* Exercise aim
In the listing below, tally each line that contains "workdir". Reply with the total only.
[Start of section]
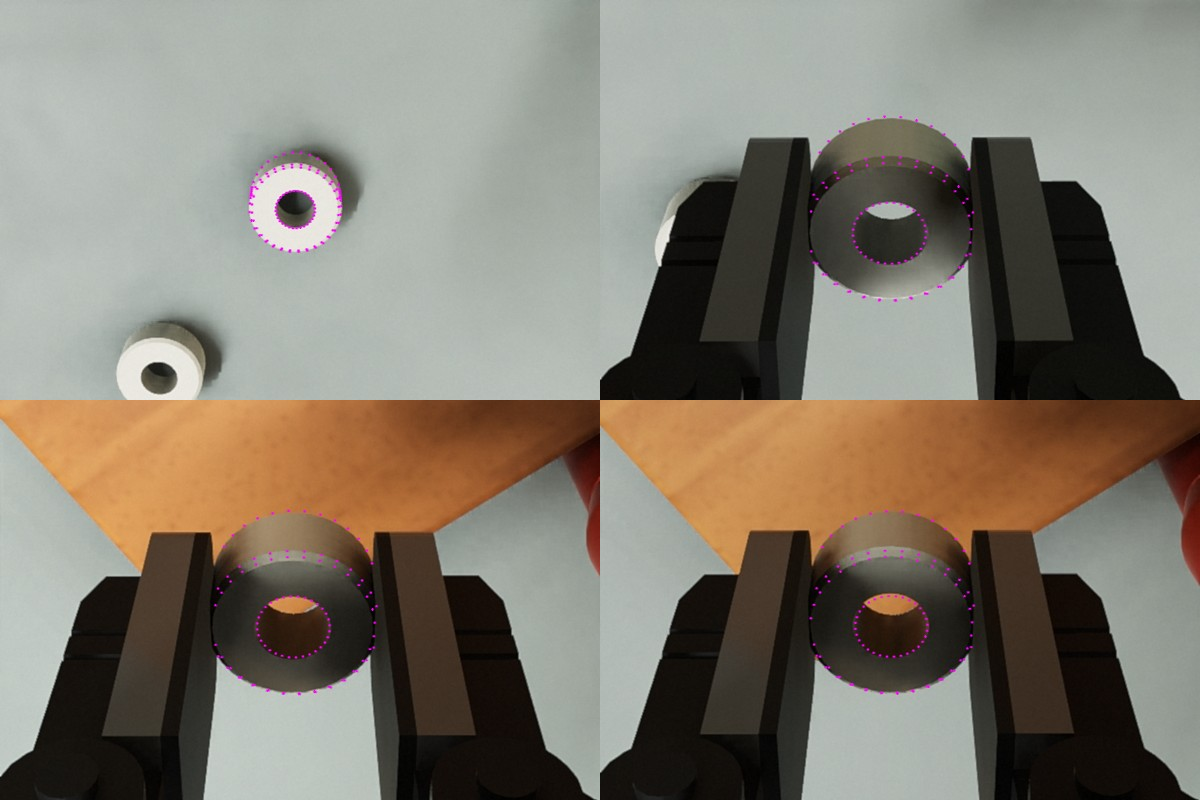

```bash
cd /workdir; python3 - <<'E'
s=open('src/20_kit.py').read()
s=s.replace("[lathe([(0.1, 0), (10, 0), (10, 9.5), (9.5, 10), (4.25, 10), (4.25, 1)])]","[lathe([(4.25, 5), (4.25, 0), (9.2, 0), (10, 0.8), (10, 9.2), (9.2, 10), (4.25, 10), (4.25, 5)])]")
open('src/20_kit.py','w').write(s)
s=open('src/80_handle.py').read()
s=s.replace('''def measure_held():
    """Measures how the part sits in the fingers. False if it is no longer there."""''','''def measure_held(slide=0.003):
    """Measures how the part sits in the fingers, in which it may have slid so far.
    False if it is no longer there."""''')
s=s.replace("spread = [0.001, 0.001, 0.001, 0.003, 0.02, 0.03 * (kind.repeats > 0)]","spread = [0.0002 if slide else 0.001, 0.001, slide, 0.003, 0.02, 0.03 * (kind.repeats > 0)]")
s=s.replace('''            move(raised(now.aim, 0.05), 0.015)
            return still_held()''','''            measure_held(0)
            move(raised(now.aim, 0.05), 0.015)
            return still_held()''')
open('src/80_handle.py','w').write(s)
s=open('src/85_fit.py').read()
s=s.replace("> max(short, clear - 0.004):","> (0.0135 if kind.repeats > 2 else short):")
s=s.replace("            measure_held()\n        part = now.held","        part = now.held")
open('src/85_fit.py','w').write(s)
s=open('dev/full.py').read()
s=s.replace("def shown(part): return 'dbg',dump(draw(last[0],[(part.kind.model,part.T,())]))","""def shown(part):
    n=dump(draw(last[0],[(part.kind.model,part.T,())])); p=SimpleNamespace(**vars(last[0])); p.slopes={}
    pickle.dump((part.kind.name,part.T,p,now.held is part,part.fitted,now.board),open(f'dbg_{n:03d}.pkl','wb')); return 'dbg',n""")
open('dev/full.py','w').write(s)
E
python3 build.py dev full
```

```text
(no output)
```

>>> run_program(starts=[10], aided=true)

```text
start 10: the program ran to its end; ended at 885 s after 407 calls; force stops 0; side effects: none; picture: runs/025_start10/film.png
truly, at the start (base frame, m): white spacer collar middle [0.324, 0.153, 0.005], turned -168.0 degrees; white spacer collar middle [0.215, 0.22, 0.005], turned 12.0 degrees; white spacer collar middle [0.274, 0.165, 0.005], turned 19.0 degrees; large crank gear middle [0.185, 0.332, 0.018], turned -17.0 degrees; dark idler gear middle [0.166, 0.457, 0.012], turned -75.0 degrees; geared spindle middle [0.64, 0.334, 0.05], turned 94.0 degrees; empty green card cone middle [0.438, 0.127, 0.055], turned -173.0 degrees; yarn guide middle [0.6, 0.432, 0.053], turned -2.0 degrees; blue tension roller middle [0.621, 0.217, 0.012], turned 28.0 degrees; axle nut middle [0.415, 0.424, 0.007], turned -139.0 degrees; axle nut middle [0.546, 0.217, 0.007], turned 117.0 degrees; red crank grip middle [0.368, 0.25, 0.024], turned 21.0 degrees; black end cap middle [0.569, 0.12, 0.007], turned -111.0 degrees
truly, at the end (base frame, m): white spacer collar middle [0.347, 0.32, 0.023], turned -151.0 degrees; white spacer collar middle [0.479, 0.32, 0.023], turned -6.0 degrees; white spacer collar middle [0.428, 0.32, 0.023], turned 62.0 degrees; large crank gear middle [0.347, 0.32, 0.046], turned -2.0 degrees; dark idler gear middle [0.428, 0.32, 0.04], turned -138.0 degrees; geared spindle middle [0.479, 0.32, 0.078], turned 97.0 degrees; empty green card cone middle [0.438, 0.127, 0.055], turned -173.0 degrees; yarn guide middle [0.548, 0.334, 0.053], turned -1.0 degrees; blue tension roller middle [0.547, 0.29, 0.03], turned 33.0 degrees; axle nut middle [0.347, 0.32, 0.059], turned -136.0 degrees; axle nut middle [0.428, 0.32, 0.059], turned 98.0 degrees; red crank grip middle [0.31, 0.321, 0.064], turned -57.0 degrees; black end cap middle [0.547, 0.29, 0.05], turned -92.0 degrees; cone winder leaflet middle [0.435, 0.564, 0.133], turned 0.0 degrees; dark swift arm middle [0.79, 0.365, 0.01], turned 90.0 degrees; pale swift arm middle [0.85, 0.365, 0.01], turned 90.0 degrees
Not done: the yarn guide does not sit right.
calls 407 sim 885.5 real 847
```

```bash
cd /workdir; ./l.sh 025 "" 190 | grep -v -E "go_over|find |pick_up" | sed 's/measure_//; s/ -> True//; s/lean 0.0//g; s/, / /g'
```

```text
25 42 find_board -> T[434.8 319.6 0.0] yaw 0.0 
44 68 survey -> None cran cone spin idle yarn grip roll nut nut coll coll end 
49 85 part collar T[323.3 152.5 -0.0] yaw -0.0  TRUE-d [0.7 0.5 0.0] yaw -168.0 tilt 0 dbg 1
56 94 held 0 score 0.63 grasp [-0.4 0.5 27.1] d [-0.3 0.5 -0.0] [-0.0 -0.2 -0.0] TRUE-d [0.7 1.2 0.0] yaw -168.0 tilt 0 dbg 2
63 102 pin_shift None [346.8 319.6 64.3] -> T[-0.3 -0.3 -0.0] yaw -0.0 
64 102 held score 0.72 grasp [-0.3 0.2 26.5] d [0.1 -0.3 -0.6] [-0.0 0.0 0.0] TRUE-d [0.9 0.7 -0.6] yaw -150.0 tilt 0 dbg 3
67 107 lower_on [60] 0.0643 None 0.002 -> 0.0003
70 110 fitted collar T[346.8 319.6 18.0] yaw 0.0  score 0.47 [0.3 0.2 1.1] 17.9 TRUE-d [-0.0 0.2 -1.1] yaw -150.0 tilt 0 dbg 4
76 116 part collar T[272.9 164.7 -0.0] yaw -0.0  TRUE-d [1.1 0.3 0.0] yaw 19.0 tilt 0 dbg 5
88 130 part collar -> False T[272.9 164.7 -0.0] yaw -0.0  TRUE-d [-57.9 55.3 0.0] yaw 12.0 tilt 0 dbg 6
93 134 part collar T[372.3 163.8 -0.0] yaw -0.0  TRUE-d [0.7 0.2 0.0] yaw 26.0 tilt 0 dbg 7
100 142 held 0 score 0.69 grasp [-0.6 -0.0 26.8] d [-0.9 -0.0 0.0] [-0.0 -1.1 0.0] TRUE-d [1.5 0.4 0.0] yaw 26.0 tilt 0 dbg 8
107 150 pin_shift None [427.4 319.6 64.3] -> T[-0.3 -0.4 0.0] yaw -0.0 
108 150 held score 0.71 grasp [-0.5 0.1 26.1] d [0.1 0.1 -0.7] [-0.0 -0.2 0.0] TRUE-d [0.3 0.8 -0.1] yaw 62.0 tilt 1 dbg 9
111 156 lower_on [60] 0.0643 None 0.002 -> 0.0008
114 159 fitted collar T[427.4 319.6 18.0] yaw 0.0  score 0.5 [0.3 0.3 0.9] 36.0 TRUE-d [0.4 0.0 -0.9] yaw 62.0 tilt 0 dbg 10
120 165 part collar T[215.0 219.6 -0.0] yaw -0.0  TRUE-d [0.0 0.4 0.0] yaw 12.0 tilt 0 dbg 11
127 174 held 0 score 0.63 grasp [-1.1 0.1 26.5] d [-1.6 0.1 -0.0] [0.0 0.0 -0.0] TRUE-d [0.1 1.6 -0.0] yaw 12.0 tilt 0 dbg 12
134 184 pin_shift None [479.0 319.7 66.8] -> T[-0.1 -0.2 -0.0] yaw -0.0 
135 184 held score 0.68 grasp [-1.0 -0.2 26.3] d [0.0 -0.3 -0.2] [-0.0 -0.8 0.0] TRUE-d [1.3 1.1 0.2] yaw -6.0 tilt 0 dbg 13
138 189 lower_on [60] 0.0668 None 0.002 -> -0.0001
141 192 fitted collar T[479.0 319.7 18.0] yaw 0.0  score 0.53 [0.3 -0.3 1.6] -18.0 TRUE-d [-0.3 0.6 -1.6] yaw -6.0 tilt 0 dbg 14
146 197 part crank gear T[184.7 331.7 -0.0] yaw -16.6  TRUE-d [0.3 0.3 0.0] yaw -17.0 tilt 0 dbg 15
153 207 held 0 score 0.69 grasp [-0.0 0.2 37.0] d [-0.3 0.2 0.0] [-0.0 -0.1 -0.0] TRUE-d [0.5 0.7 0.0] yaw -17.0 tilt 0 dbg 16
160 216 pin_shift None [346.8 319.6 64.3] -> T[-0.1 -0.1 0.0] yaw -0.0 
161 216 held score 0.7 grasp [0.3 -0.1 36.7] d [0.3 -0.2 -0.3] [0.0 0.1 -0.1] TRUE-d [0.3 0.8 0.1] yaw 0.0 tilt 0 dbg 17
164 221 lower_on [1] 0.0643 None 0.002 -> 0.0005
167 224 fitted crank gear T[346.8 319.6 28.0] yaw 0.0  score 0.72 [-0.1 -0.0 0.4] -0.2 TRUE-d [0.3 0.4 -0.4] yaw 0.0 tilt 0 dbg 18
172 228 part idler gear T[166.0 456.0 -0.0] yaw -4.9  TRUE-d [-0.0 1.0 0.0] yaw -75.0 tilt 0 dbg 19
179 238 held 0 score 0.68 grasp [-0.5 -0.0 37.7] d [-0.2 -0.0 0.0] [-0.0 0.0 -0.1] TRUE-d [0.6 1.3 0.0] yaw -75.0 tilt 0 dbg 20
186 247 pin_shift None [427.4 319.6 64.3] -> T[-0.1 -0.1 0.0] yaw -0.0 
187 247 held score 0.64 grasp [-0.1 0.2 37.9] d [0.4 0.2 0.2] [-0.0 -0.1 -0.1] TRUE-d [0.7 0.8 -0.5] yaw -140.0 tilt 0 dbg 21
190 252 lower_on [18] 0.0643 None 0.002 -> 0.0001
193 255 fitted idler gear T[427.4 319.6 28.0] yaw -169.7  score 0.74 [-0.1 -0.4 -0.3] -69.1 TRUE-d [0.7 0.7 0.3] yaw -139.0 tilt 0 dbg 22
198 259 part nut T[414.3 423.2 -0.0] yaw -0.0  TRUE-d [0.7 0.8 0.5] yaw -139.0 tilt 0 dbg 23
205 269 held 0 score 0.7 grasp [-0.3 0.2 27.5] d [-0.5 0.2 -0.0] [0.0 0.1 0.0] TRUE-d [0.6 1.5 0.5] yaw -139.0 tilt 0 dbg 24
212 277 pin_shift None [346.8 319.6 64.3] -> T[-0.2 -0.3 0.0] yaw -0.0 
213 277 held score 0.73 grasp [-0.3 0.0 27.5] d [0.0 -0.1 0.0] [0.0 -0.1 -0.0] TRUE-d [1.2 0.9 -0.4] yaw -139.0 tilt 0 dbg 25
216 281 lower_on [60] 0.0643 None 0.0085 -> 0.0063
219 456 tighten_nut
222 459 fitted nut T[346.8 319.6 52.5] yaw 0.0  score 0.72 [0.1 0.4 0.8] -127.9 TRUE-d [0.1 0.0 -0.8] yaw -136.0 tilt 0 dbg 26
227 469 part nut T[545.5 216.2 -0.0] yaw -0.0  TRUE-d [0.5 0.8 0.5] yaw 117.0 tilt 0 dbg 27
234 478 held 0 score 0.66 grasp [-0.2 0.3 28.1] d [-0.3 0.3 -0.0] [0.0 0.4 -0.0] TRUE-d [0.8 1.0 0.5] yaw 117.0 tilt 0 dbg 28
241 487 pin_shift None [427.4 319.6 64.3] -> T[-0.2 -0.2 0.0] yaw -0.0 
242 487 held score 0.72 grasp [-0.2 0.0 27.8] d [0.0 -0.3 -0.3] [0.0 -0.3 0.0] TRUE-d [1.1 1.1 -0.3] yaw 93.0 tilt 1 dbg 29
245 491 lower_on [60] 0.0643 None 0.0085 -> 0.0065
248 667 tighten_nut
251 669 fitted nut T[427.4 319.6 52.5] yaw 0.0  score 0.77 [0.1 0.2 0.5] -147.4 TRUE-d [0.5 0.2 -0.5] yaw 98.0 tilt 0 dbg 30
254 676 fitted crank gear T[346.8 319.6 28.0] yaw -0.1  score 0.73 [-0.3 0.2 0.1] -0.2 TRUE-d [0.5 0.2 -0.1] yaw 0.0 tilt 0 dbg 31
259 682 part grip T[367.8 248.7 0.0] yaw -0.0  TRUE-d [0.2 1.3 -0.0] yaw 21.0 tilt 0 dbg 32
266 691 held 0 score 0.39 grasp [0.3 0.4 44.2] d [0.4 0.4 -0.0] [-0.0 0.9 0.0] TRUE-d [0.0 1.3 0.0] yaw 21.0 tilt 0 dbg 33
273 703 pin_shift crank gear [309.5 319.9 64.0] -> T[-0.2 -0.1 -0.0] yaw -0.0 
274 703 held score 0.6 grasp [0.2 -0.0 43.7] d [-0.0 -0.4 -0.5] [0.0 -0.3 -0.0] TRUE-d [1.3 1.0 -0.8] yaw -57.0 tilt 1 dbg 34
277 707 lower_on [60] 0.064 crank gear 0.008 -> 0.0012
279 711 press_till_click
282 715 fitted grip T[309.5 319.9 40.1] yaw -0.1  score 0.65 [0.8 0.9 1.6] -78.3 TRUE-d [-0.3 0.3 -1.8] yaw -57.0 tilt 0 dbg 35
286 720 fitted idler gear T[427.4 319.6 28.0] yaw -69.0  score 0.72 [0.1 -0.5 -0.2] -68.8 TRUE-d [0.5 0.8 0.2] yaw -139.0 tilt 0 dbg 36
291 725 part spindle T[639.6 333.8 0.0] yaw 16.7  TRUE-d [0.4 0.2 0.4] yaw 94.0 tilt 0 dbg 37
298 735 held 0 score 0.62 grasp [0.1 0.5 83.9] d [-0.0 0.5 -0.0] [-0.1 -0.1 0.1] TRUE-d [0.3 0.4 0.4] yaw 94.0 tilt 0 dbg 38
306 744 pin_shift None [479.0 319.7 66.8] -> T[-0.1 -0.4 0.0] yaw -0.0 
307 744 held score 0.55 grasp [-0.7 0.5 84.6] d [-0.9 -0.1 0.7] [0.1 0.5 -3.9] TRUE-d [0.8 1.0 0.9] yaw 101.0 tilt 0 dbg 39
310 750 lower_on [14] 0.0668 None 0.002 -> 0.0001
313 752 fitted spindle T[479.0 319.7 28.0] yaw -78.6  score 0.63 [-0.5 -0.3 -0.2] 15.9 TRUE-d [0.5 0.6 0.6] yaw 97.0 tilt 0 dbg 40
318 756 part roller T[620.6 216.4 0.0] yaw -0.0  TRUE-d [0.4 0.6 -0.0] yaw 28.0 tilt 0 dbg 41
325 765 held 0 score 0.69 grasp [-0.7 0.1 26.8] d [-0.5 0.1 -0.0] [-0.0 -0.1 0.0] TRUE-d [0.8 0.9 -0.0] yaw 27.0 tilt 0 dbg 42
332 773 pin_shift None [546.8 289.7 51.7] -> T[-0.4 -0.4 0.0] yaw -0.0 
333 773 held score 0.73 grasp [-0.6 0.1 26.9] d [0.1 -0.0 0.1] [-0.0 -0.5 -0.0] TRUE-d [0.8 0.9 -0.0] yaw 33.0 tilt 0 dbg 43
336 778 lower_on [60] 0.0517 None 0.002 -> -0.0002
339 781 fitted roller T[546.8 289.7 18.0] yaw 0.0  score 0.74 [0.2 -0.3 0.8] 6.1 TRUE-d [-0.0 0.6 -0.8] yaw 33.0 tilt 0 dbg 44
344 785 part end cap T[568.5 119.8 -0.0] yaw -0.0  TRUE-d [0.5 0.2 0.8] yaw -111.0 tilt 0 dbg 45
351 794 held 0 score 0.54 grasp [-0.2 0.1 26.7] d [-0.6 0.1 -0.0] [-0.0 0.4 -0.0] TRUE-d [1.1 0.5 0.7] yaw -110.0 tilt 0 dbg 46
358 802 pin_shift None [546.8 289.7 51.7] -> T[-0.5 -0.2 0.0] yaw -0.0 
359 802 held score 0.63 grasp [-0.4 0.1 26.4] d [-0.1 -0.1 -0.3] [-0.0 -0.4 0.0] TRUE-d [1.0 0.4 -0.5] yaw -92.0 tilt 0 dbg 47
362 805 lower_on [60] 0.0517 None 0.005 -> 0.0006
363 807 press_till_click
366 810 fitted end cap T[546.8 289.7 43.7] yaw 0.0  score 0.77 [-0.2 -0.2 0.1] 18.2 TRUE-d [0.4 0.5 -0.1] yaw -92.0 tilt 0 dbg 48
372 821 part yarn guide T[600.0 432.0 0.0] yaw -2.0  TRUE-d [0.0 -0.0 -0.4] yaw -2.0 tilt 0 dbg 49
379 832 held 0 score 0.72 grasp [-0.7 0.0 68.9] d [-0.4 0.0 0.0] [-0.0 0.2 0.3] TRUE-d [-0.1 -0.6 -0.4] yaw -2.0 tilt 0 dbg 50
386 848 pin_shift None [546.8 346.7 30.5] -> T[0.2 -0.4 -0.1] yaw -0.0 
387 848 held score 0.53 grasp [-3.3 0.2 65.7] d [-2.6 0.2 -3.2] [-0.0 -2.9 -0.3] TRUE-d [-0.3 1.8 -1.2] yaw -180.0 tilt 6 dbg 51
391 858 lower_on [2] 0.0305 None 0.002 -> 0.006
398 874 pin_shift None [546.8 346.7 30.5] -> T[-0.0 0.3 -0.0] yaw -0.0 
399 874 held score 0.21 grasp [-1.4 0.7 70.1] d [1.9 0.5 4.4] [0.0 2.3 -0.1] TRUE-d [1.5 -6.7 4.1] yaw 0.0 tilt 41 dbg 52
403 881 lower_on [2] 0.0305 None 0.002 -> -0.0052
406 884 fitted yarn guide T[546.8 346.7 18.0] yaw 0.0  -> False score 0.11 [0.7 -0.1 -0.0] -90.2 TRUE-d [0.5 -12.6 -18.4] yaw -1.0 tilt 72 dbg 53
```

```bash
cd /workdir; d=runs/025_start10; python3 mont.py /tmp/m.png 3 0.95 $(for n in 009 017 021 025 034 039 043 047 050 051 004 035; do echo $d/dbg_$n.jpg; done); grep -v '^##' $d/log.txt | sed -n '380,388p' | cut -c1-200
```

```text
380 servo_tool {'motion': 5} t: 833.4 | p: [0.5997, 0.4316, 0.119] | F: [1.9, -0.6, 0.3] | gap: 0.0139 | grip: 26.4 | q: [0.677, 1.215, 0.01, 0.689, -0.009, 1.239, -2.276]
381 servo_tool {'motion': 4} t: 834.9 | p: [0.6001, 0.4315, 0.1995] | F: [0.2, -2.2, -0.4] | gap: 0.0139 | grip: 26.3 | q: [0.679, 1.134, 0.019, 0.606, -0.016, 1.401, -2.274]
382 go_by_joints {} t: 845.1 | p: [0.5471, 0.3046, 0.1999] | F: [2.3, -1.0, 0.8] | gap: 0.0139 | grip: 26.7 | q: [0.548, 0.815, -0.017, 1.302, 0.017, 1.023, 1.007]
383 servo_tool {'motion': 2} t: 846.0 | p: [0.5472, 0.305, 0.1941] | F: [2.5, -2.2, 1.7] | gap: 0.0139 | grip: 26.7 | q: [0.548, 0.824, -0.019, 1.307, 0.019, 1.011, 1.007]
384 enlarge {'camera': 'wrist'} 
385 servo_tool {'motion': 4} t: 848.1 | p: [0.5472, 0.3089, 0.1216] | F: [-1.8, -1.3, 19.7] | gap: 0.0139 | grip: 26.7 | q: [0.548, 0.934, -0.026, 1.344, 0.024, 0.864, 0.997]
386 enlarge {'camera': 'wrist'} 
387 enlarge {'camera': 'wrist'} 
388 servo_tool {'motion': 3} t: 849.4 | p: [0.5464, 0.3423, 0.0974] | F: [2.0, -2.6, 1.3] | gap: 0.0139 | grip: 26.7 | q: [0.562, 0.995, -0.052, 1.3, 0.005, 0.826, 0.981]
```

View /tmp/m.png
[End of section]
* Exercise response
3